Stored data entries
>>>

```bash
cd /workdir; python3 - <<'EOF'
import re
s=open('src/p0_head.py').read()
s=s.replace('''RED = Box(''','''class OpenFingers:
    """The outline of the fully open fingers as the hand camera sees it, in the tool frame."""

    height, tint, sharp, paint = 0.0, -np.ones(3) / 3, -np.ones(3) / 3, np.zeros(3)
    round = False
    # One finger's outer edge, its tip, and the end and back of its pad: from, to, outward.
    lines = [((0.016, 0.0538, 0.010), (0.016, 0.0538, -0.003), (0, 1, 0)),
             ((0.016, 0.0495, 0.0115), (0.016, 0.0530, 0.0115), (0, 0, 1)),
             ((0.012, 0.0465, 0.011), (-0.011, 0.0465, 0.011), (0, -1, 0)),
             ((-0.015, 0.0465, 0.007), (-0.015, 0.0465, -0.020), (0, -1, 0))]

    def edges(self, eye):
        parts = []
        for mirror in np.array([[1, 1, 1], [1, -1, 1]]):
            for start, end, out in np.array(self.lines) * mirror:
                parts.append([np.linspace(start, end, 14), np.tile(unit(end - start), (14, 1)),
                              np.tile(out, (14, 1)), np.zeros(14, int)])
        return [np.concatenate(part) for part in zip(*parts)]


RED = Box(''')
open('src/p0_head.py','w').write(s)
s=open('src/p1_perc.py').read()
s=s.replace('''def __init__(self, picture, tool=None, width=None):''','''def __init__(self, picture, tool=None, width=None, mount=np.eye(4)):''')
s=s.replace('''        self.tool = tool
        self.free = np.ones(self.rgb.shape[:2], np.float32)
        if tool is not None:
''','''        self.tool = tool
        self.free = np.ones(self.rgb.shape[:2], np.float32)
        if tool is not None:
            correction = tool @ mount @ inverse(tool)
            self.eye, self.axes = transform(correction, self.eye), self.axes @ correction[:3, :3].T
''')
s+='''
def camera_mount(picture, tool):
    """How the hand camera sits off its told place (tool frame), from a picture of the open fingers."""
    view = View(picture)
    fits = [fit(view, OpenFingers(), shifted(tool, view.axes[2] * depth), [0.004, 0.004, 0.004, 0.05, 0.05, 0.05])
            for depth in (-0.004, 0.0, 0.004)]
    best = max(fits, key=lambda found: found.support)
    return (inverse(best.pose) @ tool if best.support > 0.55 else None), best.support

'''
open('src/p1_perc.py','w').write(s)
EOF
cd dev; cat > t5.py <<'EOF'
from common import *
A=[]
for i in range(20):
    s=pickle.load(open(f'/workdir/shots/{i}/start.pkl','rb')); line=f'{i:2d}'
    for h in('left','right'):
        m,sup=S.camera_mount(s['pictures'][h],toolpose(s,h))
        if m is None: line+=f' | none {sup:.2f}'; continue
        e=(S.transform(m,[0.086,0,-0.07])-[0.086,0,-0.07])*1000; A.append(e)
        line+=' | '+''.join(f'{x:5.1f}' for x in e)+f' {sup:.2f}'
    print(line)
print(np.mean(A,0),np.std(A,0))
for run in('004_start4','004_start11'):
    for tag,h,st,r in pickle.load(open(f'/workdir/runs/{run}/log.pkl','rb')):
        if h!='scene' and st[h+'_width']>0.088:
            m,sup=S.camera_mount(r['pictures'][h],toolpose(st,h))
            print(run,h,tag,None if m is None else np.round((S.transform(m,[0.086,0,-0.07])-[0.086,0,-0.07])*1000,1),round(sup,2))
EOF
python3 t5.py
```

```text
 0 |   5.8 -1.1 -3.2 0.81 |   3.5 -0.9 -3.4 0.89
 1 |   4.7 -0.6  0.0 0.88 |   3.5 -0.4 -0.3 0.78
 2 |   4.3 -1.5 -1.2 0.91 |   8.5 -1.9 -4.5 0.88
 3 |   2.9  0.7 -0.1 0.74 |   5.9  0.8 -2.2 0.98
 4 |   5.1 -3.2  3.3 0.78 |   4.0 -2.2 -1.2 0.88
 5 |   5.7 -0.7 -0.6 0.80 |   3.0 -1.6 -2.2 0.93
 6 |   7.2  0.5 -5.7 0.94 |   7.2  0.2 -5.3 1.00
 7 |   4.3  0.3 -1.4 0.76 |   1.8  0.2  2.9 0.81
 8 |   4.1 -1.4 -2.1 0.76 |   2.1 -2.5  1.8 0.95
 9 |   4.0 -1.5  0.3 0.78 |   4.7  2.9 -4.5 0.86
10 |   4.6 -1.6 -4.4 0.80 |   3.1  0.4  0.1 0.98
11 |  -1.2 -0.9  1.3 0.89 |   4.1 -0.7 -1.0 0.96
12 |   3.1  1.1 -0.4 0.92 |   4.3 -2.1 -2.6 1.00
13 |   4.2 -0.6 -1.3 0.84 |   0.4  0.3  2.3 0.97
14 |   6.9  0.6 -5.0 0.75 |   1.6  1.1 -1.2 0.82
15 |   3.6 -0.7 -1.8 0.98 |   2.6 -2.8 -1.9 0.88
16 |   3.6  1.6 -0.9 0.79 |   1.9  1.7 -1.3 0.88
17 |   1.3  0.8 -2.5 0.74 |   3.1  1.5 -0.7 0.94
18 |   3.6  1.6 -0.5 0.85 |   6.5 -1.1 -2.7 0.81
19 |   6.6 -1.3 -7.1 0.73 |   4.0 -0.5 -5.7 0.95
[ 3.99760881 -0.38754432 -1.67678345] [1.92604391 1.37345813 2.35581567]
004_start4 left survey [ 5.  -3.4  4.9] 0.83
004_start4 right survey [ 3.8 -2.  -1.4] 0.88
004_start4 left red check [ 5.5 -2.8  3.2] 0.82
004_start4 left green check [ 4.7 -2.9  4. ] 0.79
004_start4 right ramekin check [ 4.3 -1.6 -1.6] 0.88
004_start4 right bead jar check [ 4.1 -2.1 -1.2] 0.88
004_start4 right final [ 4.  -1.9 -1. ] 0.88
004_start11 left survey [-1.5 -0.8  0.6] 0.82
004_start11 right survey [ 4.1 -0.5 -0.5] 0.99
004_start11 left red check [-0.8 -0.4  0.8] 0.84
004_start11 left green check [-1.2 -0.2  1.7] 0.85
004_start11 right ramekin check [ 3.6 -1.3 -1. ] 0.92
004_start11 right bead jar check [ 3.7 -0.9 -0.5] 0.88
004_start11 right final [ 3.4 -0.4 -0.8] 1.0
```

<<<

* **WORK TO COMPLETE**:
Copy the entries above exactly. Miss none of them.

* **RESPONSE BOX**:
```bash
cd /workdir; python3 - <<'EOF'
import re
s=open('src/p0_head.py').read()
s=s.replace('''RED = Box(''','''class OpenFingers:
    """The outline of the fully open fingers as the hand camera sees it, in the tool frame."""

    height, tint, sharp, paint = 0.0, -np.ones(3) / 3, -np.ones(3) / 3, np.zeros(3)
    round = False
    # One finger's outer edge, its tip, and the end and back of its pad: from, to, outward.
    lines = [((0.016, 0.0538, 0.010), (0.016, 0.0538, -0.003), (0, 1, 0)),
             ((0.016, 0.0495, 0.0115), (0.016, 0.0530, 0.0115), (0, 0, 1)),
             ((0.012, 0.0465, 0.011), (-0.011, 0.0465, 0.011), (0, -1, 0)),
             ((-0.015, 0.0465, 0.007), (-0.015, 0.0465, -0.020), (0, -1, 0))]

    def edges(self, eye):
        parts = []
        for mirror in np.array([[1, 1, 1], [1, -1, 1]]):
            for start, end, out in np.array(self.lines) * mirror:
                parts.append([np.linspace(start, end, 14), np.tile(unit(end - start), (14, 1)),
                              np.tile(out, (14, 1)), np.zeros(14, int)])
        return [np.concatenate(part) for part in zip(*parts)]


RED = Box(''')
open('src/p0_head.py','w').write(s)
s=open('src/p1_perc.py').read()
s=s.replace('''def __init__(self, picture, tool=None, width=None):''','''def __init__(self, picture, tool=None, width=None, mount=np.eye(4)):''')
s=s.replace('''        self.tool = tool
        self.free = np.ones(self.rgb.shape[:2], np.float32)
        if tool is not None:
''','''        self.tool = tool
        self.free = np.ones(self.rgb.shape[:2], np.float32)
        if tool is not None:
            correction = tool @ mount @ inverse(tool)
            self.eye, self.axes = transform(correction, self.eye), self.axes @ correction[:3, :3].T
''')
s+='''
def camera_mount(picture, tool):
    """How the hand camera sits off its told place (tool frame), from a picture of the open fingers."""
    view = View(picture)
    fits = [fit(view, OpenFingers(), shifted(tool, view.axes[2] * depth), [0.004, 0.004, 0.004, 0.05, 0.05, 0.05])
            for depth in (-0.004, 0.0, 0.004)]
    best = max(fits, key=lambda found: found.support)
    return (inverse(best.pose) @ tool if best.support > 0.55 else None), best.support

'''
open('src/p1_perc.py','w').write(s)
EOF
cd dev; cat > t5.py <<'EOF'
from common import *
A=[]
for i in range(20):
    s=pickle.load(open(f'/workdir/shots/{i}/start.pkl','rb')); line=f'{i:2d}'
    for h in('left','right'):
        m,sup=S.camera_mount(s['pictures'][h],toolpose(s,h))
        if m is None: line+=f' | none {sup:.2f}'; continue
        e=(S.transform(m,[0.086,0,-0.07])-[0.086,0,-0.07])*1000; A.append(e)
        line+=' | '+''.join(f'{x:5.1f}' for x in e)+f' {sup:.2f}'
    print(line)
print(np.mean(A,0),np.std(A,0))
for run in('004_start4','004_start11'):
    for tag,h,st,r in pickle.load(open(f'/workdir/runs/{run}/log.pkl','rb')):
        if h!='scene' and st[h+'_width']>0.088:
            m,sup=S.camera_mount(r['pictures'][h],toolpose(st,h))
            print(run,h,tag,None if m is None else np.round((S.transform(m,[0.086,0,-0.07])-[0.086,0,-0.07])*1000,1),round(sup,2))
EOF
python3 t5.py
```

```text
 0 |   5.8 -1.1 -3.2 0.81 |   3.5 -0.9 -3.4 0.89
 1 |   4.7 -0.6  0.0 0.88 |   3.5 -0.4 -0.3 0.78
 2 |   4.3 -1.5 -1.2 0.91 |   8.5 -1.9 -4.5 0.88
 3 |   2.9  0.7 -0.1 0.74 |   5.9  0.8 -2.2 0.98
 4 |   5.1 -3.2  3.3 0.78 |   4.0 -2.2 -1.2 0.88
 5 |   5.7 -0.7 -0.6 0.80 |   3.0 -1.6 -2.2 0.93
 6 |   7.2  0.5 -5.7 0.94 |   7.2  0.2 -5.3 1.00
 7 |   4.3  0.3 -1.4 0.76 |   1.8  0.2  2.9 0.81
 8 |   4.1 -1.4 -2.1 0.76 |   2.1 -2.5  1.8 0.95
 9 |   4.0 -1.5  0.3 0.78 |   4.7  2.9 -4.5 0.86
10 |   4.6 -1.6 -4.4 0.80 |   3.1  0.4  0.1 0.98
11 |  -1.2 -0.9  1.3 0.89 |   4.1 -0.7 -1.0 0.96
12 |   3.1  1.1 -0.4 0.92 |   4.3 -2.1 -2.6 1.00
13 |   4.2 -0.6 -1.3 0.84 |   0.4  0.3  2.3 0.97
14 |   6.9  0.6 -5.0 0.75 |   1.6  1.1 -1.2 0.82
15 |   3.6 -0.7 -1.8 0.98 |   2.6 -2.8 -1.9 0.88
16 |   3.6  1.6 -0.9 0.79 |   1.9  1.7 -1.3 0.88
17 |   1.3  0.8 -2.5 0.74 |   3.1  1.5 -0.7 0.94
18 |   3.6  1.6 -0.5 0.85 |   6.5 -1.1 -2.7 0.81
19 |   6.6 -1.3 -7.1 0.73 |   4.0 -0.5 -5.7 0.95
[ 3.99760881 -0.38754432 -1.67678345] [1.92604391 1.37345813 2.35581567]
004_start4 left survey [ 5.  -3.4  4.9] 0.83
004_start4 right survey [ 3.8 -2.  -1.4] 0.88
004_start4 left red check [ 5.5 -2.8  3.2] 0.82
004_start4 left green check [ 4.7 -2.9  4. ] 0.79
004_start4 right ramekin check [ 4.3 -1.6 -1.6] 0.88
004_start4 right bead jar check [ 4.1 -2.1 -1.2] 0.88
004_start4 right final [ 4.  -1.9 -1. ] 0.88
004_start11 left survey [-1.5 -0.8  0.6] 0.82
004_start11 right survey [ 4.1 -0.5 -0.5] 0.99
004_start11 left red check [-0.8 -0.4  0.8] 0.84
004_start11 left green check [-1.2 -0.2  1.7] 0.85
004_start11 right ramekin check [ 3.6 -1.3 -1. ] 0.92
004_start11 right bead jar check [ 3.7 -0.9 -0.5] 0.88
004_start11 right final [ 3.4 -0.4 -0.8] 1.0
```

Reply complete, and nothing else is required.